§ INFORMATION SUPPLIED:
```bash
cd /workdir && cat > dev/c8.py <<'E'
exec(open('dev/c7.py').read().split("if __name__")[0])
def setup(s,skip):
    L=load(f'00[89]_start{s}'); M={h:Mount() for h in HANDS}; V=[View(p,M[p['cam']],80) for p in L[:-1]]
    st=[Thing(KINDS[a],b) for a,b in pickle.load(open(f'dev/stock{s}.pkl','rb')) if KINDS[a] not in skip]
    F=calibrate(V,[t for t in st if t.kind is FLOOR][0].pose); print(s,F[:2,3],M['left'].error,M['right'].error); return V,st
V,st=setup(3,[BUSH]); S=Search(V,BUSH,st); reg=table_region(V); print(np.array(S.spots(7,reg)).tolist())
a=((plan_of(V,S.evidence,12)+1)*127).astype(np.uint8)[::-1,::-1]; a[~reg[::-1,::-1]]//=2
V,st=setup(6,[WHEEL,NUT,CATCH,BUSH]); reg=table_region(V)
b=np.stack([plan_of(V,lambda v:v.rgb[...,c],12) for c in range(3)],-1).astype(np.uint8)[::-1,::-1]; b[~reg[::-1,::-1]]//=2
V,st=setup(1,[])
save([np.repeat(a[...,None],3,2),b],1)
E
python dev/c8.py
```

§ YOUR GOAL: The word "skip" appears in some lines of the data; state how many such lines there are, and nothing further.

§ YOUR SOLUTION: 2